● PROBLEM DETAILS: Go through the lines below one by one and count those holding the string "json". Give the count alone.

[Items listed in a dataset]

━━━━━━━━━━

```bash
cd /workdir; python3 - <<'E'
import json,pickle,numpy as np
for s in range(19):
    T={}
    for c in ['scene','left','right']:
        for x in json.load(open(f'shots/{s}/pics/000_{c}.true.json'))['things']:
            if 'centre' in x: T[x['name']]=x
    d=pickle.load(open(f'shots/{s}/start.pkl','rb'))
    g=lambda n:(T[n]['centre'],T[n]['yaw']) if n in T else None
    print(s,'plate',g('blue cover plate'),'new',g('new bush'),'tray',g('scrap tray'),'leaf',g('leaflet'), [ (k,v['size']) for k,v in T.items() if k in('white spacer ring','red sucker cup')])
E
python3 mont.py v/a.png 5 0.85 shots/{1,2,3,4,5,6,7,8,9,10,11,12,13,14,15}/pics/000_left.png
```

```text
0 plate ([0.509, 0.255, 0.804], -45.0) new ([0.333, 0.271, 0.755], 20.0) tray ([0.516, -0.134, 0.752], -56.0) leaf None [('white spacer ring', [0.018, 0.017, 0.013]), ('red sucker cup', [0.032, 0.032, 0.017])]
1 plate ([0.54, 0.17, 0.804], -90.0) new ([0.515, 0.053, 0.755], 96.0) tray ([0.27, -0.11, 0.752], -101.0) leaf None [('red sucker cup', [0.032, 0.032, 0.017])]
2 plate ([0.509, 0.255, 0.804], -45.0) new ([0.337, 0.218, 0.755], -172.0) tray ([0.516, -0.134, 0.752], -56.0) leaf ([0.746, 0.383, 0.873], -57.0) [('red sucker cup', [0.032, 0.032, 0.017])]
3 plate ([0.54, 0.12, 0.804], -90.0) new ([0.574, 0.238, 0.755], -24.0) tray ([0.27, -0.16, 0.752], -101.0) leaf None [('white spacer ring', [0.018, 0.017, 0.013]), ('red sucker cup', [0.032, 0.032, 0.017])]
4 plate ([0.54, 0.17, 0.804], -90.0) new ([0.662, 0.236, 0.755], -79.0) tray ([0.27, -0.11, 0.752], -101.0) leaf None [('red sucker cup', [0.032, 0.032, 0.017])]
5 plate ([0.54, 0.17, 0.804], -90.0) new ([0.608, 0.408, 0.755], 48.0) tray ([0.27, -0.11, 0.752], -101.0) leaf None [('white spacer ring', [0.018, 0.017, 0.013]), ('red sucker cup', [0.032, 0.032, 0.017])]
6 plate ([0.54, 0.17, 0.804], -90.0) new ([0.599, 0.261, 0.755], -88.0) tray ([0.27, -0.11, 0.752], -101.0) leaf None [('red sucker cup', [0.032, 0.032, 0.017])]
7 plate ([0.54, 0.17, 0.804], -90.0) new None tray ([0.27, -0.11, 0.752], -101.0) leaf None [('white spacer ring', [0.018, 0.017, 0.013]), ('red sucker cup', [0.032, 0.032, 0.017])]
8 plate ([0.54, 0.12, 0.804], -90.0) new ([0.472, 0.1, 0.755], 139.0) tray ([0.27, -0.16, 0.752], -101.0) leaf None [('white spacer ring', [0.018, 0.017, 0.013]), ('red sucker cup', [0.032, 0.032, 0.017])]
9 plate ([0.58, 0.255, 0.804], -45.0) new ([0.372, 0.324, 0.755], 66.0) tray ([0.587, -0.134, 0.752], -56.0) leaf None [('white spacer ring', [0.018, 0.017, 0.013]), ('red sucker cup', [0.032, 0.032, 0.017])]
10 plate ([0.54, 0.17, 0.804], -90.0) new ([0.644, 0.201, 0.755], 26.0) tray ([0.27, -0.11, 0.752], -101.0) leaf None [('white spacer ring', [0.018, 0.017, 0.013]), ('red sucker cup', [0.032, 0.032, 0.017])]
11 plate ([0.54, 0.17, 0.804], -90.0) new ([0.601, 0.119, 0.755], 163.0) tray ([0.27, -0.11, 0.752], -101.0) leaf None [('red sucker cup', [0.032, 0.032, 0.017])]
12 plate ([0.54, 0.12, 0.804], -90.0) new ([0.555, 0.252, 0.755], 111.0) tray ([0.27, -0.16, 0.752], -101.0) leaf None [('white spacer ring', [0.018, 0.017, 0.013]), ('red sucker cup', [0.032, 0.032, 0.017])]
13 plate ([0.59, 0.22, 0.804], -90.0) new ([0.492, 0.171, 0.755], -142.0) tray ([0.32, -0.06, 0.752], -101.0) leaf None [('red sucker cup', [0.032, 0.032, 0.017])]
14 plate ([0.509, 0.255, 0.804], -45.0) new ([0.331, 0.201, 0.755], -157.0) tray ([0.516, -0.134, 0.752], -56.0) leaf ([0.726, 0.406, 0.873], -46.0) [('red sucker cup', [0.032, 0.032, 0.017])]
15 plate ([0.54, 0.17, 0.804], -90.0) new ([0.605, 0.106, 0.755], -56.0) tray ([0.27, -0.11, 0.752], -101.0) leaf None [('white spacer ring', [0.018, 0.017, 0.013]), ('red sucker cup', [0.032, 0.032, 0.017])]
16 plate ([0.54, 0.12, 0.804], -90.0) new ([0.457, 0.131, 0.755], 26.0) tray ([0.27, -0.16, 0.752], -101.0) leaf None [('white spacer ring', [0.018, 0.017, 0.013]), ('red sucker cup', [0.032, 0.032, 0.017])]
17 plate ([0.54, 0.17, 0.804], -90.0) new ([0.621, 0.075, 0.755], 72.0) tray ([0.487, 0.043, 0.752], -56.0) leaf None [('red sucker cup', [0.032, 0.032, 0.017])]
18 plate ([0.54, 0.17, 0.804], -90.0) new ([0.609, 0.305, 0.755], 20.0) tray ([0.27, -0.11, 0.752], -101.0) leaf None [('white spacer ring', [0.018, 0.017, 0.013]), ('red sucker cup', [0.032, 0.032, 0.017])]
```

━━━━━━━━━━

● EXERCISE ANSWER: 2